Quantum computers exhibit efficiency by working with photons and by following the principle of quantum entanglement. The entanglement property indicates that a change in the state of a photon signals the change in state of another photon, which makes it visible to detect malicious entities. Specifically, when utilizing Quantum Key Distribution (QKD) and cryptography protocols like Charles Bennett and Gilles Brassard’s protocol in 1984 (BB84), the probability of malicious activities is further reduced. Quantum cryptography’s QKD technology is a symmetric single key encryption technology that allows two users to share a secret cryptographic key which is encrypted in an algorithm called block cipher. This key is secure and private. Single key encryption helps protect data more efficiently against attackers and foreign adversaries compared to public key encryption as the latter process involves the risk of losing the private key, and thus losing the ability to decrypt messages.
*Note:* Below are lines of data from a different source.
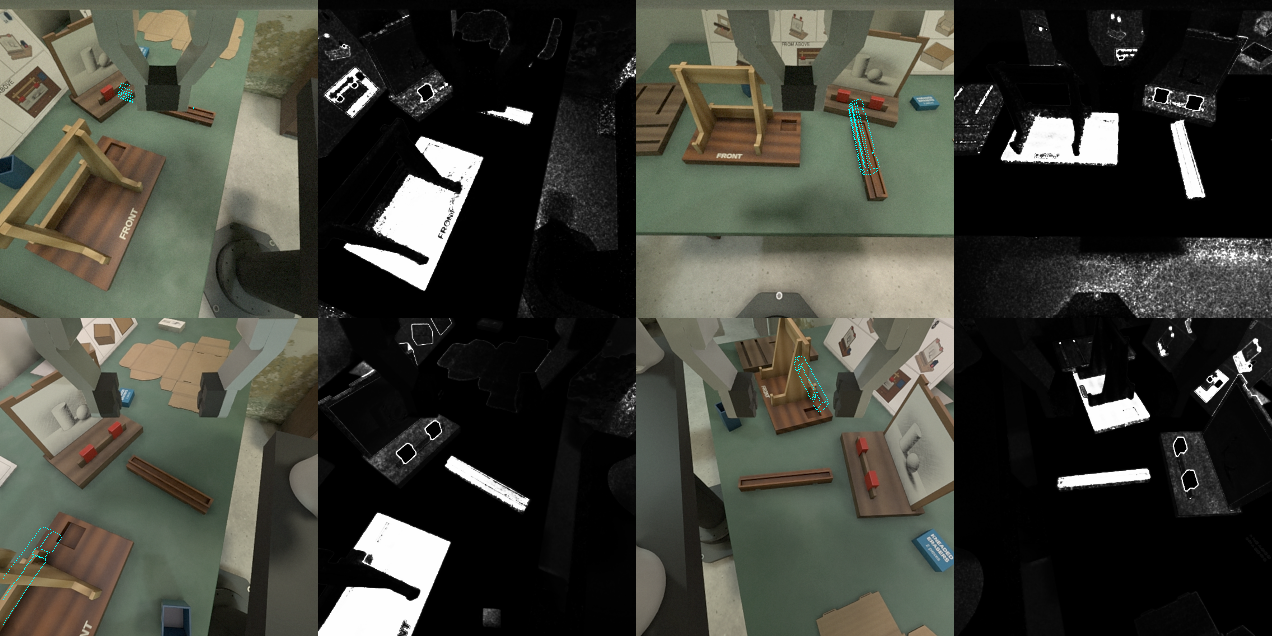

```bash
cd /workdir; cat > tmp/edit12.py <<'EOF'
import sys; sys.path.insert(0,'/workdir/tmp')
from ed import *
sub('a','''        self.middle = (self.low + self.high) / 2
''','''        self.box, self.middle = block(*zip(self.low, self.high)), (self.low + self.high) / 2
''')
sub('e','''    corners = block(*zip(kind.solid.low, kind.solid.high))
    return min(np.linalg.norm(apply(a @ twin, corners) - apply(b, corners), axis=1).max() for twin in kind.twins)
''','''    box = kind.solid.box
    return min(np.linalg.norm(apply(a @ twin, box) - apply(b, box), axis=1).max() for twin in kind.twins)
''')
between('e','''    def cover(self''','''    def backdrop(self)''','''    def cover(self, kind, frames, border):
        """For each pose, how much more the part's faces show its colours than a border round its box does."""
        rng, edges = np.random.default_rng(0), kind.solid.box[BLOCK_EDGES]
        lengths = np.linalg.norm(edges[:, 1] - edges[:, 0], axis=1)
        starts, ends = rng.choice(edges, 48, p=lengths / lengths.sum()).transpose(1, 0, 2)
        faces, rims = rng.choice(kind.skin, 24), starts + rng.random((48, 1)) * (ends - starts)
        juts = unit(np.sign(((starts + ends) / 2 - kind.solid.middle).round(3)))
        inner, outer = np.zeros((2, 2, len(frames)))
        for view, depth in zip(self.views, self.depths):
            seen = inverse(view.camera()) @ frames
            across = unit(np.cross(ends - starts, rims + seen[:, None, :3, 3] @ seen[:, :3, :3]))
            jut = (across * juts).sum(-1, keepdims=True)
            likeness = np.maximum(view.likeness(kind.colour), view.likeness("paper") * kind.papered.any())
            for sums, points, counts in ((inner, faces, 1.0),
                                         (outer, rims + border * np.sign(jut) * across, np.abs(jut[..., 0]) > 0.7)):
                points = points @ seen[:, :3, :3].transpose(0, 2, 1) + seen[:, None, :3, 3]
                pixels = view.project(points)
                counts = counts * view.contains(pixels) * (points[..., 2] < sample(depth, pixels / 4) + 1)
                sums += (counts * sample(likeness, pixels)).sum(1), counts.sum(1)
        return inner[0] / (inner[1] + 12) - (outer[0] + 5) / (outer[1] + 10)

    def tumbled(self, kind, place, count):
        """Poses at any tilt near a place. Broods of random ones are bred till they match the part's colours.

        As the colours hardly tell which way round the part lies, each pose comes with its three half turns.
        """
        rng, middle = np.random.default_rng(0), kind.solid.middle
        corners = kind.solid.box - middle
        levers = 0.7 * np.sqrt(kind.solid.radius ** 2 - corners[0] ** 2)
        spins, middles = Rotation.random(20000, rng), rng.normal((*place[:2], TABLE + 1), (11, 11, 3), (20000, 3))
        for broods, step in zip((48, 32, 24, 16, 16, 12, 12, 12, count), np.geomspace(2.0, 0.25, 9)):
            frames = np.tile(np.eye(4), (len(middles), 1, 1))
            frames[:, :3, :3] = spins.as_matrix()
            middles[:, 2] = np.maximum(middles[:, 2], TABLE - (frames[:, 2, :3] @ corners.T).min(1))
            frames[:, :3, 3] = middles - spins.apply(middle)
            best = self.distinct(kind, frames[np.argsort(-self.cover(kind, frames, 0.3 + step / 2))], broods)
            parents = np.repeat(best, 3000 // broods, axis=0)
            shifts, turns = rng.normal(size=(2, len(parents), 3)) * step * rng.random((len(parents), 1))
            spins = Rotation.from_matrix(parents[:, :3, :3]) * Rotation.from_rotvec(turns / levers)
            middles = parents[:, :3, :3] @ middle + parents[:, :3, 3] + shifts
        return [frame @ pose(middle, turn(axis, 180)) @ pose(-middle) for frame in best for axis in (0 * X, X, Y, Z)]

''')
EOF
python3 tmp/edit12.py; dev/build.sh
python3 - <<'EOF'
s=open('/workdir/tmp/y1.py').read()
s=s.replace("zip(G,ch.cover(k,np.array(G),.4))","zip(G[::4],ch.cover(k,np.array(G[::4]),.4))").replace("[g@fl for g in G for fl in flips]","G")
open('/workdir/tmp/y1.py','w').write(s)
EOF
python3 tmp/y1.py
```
Even though quantum computers seem to address possible threats, the threat of Side-Channel Attacks is still prevalent. Side-Channel Attacks are physical attacks on the cryptosystem that influence how the algorithms are implemented and how the programs are executed. Side-Channel Attacks aim to attack the hardware and use power consumption, electromagnetic radiation, and sound emissions to indirectly extract information from the system. Eavesdroppers may still obtain the secret-key bits by utilizing the imperfections of QKD technology. For example, a time shift attack was conducted in 2007 with the help of a detection efficiency loophole. Through this attack, a commercial BB84 system was hacked as the eavesdropper controlled the receiver’s single photon detector by inputting tailored bright illumination. It was also understood that the receiver’s choice of measurements can be predetermined by an eavesdropper since the reflection to transmission ratio was dependent on wave-length frequencies.

Considering the advantages and limitations of quantum computer security, we present an overview of the terminologies and concepts surrounding quantum security. Furthermore, taking into account the ongoing effects of Side-Channel Attacks, this study aims to introduce the foundational concepts and theories relevant to eavesdropping and Side-Channel Attacks for the purpose of efficient quantum computer security.